Als wir ihn in seinem Altersheim abgeliefert hatten, waren wir erleichtert. Wer kann das alles verstehen: ein Diener Gottes, oder doch eher ein Knecht seines Herren. Waren wir erleichtert oder waren wir nachdenklich; erleichtert über ihn, nachdenklich über seinen Herrn. Schweigend fuhren wir von Wangen nach Trimbach zurück. Nachdenklich sind wir bis heute geblieben.
Es war das letzte Mal, dass wir ihn gesehen haben. Am Weihnachtsmorgen starb er auf dem Weg zur Kapelle des Altersheimes an Herzversagen. Als hätte er sich Tag und Stunde ausgesucht, am Geburtstag seines Herrn, im Dienst an ihm, kehrte er zu ihm zurück.
„Herr, hörst Du mich, es muss einen Himmel geben, und wenn auch nur für diesen Einen, für den muss es ihn geben, auf dass dieser eine Mensch am Ende seiner Tage nicht in seinem unerschütterlichen Glauben enttäuscht werde. Denn das müsste für ihn die Hölle sein, und die hätte er nicht verdient, er am allerwenigsten.“
Er ist in Niedergösgen begraben, dicht neben der Pfarre seiner Kinder- und Jugendzeit, in welcher er kurz zuvor sein fünfzigjähriges Priesterjubiläum gefeiert hatte.
Er war fürwahr ein wahrer Gottesmann, es ist die Wahrheit.
Requiescat in pace.
Amen müsste ich noch hinzufügen, ich kann es nicht, in diesem Moment.

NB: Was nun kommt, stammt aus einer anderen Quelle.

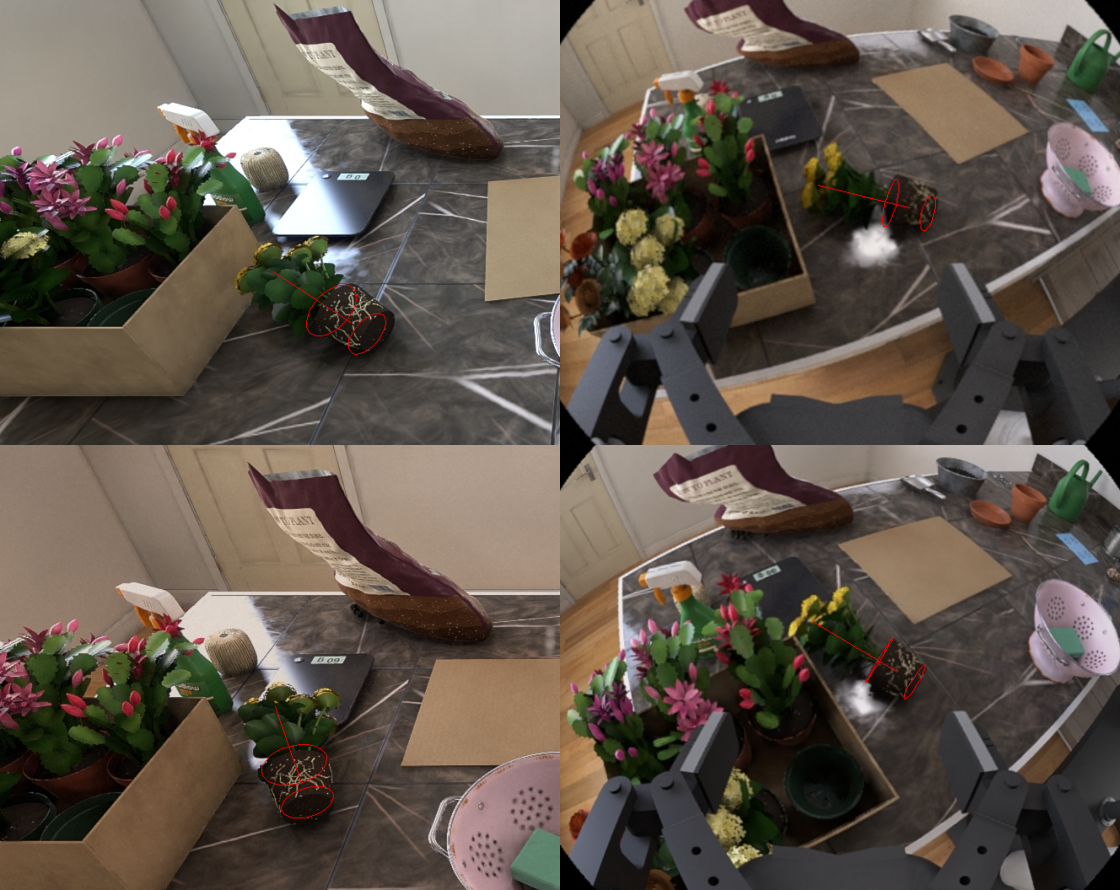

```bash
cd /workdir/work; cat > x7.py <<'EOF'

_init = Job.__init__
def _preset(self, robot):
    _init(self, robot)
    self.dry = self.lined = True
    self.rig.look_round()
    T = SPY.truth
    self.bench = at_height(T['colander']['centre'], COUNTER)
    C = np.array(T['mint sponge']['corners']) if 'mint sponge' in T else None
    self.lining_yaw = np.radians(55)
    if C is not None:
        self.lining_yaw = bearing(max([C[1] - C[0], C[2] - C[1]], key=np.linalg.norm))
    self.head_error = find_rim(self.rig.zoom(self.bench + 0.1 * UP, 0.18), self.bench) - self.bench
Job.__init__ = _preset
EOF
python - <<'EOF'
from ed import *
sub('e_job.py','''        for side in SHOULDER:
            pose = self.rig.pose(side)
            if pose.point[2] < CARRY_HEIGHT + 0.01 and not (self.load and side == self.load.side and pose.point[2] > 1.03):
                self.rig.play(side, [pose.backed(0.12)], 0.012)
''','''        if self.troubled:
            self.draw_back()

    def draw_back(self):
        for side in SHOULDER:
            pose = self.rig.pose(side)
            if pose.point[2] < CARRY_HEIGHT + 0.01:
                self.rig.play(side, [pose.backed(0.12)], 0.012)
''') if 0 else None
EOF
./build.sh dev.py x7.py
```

Nicht vergessen werde ich den Besuch der Basilika in Einsiedeln zusammen mit dem ehemaligen Pfarrer von Ifenthal und Wisen, dem ich so viel verdanke. Er hat mir in seiner integren, eloquenten, humorvollen, christlich-weltoffenen Art diese Gegend hier, in der ich als Fremder lange Zeit irgendwie ein Fremder geblieben war, zu meiner Heimat gemacht.